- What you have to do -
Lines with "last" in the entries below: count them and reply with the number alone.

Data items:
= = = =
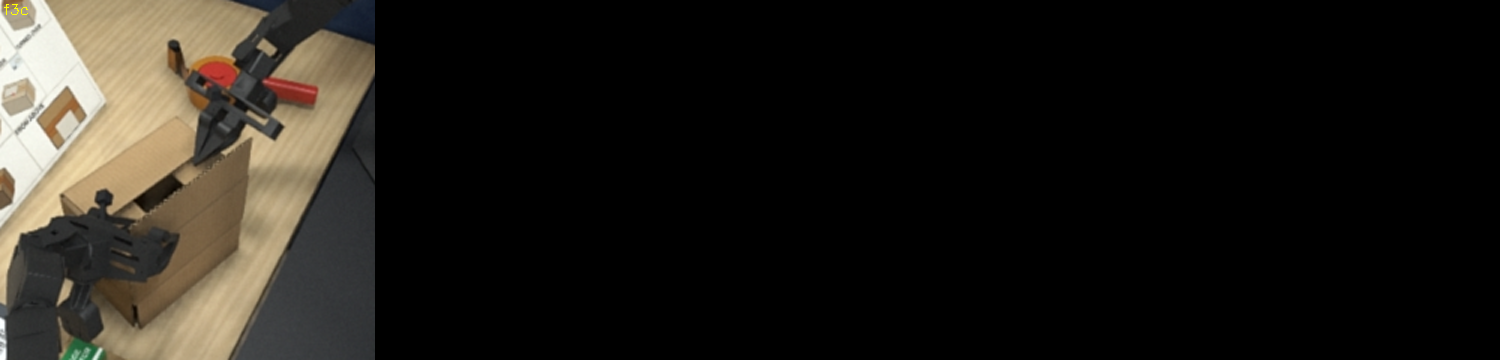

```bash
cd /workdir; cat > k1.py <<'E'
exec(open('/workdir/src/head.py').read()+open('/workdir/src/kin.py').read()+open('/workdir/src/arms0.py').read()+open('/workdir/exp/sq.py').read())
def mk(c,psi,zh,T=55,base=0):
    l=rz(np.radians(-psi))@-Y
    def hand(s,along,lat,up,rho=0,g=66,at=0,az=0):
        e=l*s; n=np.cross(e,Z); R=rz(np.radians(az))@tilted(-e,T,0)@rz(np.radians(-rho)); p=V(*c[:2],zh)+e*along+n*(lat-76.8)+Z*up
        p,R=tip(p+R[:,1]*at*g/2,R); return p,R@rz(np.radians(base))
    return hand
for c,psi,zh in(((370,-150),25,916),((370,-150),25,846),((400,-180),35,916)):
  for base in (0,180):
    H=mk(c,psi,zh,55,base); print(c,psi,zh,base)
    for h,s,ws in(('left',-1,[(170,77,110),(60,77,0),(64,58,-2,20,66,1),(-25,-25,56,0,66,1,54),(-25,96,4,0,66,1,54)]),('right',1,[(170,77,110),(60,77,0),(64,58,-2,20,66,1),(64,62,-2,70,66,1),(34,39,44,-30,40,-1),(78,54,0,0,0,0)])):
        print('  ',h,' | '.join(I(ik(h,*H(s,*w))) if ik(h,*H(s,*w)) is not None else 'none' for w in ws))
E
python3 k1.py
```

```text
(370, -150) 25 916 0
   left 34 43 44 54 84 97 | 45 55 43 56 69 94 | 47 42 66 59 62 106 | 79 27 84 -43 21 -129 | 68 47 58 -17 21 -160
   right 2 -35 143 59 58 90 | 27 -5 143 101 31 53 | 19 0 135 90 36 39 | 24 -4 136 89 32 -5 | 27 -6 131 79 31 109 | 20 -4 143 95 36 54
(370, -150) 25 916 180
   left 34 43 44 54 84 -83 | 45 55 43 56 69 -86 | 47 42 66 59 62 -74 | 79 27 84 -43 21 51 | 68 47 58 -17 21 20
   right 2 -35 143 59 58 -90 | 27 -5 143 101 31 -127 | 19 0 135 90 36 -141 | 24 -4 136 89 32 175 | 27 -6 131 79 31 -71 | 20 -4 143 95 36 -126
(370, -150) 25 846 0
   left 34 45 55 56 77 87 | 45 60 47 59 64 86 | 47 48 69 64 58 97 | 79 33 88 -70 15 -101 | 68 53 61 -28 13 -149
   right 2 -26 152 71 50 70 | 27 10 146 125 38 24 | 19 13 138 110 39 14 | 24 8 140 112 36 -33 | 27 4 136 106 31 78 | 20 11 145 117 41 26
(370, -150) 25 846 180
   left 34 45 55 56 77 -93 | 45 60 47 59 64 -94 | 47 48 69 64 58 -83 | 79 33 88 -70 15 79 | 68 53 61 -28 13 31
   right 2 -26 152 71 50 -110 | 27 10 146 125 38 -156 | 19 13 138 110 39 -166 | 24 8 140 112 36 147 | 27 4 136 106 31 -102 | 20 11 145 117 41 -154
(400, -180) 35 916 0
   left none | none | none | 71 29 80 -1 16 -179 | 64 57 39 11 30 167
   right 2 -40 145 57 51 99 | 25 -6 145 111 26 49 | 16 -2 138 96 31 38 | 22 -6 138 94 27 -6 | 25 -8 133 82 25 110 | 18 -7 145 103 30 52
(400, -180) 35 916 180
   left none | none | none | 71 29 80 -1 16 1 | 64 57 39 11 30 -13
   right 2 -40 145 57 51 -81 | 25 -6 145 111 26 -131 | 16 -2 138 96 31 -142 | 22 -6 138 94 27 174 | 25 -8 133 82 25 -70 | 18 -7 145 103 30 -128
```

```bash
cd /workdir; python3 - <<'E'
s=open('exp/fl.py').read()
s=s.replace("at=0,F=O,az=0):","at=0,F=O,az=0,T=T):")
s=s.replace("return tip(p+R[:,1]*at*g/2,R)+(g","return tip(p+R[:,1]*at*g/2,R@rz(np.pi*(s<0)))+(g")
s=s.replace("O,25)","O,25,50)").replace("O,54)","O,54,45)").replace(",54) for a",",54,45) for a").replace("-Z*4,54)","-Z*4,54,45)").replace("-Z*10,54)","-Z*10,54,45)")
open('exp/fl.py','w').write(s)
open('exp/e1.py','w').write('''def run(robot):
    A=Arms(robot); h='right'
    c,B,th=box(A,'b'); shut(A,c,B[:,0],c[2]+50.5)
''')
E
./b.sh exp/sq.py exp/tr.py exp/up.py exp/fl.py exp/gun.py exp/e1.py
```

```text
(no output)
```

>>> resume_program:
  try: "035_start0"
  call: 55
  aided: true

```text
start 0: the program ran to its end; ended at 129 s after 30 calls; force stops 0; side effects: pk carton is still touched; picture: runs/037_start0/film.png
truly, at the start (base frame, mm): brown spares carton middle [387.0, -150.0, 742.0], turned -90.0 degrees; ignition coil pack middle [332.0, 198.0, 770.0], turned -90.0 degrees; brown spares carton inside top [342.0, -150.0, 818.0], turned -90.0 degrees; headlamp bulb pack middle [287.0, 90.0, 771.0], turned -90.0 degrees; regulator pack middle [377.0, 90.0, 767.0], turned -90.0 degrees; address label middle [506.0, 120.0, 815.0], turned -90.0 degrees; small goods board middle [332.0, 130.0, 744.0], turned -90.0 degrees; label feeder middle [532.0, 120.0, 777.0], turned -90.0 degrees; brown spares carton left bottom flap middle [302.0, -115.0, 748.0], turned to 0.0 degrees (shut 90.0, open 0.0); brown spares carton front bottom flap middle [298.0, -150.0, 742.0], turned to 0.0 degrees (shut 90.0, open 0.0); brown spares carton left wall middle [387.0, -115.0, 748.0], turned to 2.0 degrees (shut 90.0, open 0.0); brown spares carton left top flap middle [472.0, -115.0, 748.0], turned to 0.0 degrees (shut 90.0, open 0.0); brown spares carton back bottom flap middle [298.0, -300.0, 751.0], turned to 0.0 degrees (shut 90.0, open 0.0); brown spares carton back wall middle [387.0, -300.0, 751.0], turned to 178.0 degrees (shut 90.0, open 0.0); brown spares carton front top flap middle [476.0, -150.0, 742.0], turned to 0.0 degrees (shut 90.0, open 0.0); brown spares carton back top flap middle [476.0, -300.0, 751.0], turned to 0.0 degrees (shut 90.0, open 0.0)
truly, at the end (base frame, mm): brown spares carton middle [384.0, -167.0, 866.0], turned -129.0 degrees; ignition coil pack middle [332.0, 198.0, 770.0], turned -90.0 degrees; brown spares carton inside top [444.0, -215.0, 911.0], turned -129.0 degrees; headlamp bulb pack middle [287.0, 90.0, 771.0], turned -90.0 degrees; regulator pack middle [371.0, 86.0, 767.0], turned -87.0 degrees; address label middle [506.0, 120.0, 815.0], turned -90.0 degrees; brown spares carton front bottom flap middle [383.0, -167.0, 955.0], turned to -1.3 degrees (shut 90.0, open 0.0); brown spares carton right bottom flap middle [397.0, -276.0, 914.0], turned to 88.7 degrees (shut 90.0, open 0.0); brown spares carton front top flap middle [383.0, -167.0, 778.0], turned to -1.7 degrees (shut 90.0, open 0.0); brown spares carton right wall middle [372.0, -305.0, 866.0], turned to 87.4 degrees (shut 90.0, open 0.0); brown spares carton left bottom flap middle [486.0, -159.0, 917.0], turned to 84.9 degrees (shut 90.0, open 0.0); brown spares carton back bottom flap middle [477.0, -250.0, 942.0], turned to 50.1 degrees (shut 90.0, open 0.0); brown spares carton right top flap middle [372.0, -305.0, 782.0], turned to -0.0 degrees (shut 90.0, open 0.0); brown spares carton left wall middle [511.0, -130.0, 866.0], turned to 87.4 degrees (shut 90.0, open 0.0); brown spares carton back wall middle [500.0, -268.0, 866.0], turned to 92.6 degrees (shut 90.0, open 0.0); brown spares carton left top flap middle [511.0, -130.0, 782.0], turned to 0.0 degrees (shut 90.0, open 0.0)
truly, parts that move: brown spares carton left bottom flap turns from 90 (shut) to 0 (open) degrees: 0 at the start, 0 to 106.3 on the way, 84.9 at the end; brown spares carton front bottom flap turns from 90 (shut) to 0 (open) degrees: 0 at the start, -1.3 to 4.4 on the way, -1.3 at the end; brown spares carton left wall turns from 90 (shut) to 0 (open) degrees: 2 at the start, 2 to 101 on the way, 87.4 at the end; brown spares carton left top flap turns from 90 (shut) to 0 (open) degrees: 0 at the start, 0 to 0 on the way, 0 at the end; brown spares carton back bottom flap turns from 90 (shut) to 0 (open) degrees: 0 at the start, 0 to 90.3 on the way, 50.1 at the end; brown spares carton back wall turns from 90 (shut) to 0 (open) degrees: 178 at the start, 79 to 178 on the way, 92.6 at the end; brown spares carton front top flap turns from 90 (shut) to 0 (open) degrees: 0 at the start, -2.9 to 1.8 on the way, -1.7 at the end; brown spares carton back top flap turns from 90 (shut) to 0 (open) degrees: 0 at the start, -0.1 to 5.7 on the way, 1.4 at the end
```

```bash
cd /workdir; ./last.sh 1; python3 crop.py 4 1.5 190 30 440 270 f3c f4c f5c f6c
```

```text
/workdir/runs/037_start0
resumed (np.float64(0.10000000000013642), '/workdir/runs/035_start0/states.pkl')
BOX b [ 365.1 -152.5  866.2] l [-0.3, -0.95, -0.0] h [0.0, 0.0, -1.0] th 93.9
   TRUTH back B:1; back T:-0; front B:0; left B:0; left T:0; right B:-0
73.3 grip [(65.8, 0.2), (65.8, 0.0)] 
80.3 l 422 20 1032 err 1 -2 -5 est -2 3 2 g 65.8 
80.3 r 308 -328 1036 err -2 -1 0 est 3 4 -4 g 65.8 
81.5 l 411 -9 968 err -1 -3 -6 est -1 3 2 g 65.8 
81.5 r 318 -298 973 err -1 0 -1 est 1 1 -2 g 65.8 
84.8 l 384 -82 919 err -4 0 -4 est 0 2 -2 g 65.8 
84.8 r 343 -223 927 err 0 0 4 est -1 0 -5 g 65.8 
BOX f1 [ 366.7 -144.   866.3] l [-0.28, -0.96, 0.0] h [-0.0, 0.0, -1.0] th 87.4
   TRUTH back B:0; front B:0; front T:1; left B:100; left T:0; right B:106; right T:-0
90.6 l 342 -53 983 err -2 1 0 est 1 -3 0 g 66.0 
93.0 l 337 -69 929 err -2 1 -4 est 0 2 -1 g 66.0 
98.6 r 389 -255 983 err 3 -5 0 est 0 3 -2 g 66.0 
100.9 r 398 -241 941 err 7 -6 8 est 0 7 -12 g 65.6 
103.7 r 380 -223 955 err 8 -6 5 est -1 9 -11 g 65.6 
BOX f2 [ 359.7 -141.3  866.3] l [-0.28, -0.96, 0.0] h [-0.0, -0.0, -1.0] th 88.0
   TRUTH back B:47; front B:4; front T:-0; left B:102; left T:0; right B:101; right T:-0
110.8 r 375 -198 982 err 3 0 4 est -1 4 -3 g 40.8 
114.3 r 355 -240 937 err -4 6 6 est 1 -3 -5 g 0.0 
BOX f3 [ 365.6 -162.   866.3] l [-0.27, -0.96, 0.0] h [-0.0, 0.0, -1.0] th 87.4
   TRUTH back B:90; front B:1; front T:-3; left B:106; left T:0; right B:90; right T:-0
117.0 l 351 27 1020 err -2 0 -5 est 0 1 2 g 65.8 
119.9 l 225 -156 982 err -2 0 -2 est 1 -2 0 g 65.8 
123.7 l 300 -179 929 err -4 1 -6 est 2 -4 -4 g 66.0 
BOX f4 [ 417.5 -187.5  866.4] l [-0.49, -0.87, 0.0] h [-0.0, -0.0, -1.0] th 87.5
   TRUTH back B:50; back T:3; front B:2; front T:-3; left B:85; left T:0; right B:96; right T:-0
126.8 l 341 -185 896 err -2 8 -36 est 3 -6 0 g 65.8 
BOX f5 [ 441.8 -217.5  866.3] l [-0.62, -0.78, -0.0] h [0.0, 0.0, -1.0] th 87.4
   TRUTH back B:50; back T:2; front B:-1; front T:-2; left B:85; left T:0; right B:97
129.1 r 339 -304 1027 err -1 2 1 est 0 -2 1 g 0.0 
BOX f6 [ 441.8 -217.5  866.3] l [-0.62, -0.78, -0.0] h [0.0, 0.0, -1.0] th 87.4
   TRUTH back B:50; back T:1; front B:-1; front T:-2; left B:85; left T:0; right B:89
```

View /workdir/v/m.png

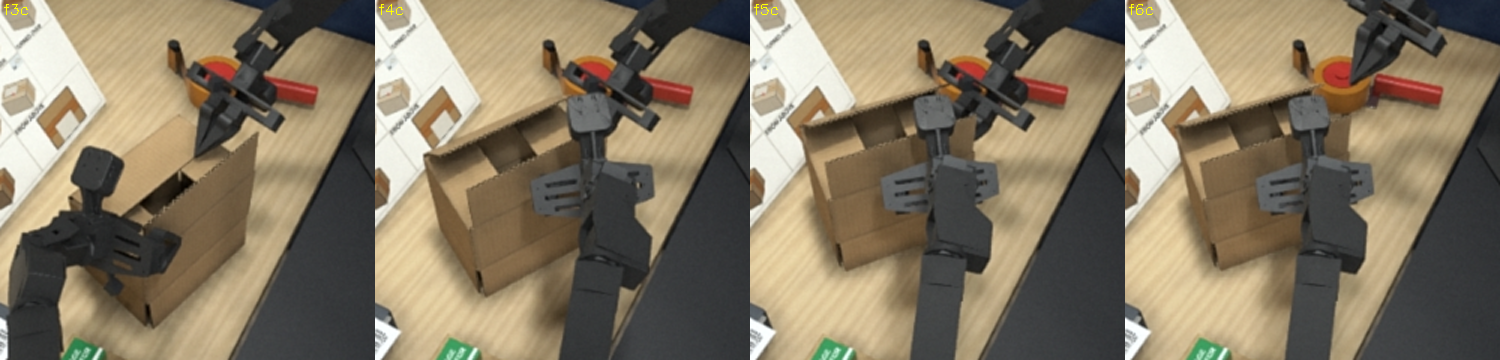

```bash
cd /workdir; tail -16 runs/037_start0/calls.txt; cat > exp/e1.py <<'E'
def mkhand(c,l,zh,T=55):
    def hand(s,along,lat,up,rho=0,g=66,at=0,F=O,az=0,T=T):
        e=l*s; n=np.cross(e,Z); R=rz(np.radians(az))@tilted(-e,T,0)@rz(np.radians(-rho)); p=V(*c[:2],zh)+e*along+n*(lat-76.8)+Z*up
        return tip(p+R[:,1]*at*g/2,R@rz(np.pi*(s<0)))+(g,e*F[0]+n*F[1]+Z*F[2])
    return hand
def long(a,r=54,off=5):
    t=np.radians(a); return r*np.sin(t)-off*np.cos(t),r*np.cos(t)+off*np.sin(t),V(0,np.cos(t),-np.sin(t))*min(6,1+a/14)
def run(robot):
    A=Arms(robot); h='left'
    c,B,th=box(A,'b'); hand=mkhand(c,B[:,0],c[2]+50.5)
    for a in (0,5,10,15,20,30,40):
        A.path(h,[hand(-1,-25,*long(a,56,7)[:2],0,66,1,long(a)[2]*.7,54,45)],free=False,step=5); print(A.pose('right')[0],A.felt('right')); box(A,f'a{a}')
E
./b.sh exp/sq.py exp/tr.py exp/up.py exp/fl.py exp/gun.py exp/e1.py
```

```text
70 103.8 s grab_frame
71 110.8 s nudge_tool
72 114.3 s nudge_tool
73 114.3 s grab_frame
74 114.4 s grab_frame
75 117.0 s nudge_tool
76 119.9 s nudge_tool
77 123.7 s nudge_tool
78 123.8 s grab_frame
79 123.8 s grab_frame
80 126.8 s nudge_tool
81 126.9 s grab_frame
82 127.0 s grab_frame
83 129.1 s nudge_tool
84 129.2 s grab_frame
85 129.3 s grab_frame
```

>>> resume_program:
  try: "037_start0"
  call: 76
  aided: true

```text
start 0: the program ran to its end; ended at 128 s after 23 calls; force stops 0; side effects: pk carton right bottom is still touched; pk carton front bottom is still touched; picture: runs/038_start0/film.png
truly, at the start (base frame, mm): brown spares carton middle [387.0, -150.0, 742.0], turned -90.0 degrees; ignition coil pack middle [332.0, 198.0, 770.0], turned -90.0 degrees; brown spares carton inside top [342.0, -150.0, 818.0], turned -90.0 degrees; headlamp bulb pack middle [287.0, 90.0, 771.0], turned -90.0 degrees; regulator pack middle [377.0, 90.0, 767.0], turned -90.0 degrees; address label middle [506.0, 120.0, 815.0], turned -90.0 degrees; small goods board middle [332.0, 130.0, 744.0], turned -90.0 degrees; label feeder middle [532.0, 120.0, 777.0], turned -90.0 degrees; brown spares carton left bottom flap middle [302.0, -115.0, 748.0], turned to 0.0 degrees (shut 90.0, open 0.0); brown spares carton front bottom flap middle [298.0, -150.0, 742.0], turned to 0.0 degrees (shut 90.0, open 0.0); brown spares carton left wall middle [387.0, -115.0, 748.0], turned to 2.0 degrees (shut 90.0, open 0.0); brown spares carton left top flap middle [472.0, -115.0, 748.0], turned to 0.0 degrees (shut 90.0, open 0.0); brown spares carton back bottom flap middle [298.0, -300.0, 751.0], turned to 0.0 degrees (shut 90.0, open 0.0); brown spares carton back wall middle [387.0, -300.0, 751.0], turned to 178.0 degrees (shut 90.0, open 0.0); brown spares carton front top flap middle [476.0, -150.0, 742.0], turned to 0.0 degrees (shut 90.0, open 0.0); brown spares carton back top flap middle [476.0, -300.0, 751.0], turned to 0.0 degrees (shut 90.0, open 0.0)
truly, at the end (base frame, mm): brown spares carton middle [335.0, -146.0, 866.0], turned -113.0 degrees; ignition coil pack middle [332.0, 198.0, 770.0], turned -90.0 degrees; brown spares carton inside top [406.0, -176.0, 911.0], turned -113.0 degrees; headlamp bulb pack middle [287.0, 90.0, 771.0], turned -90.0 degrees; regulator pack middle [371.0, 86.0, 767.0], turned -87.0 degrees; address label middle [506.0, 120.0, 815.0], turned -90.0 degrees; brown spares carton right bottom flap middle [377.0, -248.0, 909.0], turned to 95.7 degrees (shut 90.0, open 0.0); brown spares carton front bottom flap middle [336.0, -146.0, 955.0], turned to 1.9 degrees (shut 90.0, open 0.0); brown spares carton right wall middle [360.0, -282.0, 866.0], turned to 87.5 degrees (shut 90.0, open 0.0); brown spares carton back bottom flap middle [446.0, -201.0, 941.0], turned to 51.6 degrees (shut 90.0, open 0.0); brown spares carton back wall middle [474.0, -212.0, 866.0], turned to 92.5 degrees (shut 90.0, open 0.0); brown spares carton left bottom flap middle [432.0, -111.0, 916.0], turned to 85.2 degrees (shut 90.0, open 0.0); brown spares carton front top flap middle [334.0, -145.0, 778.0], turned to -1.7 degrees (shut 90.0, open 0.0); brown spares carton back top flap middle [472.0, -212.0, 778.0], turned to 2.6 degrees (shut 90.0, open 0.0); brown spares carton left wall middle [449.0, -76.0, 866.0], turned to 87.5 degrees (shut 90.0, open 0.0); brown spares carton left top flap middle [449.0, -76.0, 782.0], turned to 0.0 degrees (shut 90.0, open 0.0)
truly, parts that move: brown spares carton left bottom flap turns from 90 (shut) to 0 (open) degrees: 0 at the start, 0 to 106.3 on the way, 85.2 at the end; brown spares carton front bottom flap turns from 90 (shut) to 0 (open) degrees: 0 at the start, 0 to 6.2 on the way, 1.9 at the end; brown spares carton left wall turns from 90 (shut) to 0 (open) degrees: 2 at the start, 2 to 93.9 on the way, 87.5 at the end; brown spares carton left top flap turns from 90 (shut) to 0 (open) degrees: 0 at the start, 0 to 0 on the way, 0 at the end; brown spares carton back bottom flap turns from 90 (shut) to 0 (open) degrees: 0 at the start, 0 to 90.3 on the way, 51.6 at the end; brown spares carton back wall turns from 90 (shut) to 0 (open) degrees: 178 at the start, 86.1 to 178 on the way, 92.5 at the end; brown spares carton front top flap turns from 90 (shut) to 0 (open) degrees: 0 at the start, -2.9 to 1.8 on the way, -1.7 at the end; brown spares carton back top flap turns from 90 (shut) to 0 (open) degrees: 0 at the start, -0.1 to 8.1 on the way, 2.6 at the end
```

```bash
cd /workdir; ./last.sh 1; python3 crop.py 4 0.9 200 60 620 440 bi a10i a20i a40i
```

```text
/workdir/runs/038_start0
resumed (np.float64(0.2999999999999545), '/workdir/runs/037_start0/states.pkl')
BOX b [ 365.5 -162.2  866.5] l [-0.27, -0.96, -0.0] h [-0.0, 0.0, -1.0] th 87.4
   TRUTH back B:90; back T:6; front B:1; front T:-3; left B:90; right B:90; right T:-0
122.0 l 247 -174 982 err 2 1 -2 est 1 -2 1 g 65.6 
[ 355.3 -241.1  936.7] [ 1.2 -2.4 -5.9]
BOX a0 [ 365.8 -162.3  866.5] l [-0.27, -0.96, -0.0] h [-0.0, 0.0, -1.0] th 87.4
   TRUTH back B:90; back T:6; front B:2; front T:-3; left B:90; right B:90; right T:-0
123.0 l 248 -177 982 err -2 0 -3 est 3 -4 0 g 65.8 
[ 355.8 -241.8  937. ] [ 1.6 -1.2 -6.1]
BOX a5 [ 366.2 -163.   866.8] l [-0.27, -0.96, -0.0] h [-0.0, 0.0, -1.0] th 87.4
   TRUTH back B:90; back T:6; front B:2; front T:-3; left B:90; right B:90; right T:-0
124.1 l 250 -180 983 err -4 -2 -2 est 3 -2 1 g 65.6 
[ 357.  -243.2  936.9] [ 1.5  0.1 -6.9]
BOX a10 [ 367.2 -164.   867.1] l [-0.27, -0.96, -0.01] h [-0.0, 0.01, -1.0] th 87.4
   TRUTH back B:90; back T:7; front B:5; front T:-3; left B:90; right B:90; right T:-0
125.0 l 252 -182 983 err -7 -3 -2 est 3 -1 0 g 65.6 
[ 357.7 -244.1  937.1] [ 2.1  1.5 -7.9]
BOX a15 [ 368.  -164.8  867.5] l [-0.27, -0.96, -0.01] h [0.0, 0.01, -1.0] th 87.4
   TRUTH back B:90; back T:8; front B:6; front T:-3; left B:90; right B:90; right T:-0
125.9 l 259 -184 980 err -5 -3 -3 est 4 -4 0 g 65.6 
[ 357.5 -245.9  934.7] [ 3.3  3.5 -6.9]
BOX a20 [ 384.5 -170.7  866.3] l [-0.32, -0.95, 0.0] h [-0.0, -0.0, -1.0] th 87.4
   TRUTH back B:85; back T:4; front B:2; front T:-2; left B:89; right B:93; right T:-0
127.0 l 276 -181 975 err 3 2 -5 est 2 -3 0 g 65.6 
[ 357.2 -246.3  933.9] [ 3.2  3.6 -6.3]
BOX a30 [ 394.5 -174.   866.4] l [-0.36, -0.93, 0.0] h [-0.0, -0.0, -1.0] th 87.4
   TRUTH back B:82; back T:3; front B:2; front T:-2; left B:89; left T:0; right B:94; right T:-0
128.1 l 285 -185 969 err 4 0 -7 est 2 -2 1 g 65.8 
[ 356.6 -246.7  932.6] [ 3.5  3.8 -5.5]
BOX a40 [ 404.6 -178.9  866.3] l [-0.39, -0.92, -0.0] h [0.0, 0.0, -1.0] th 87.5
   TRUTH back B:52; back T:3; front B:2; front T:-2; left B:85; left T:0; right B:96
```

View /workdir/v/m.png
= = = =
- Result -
2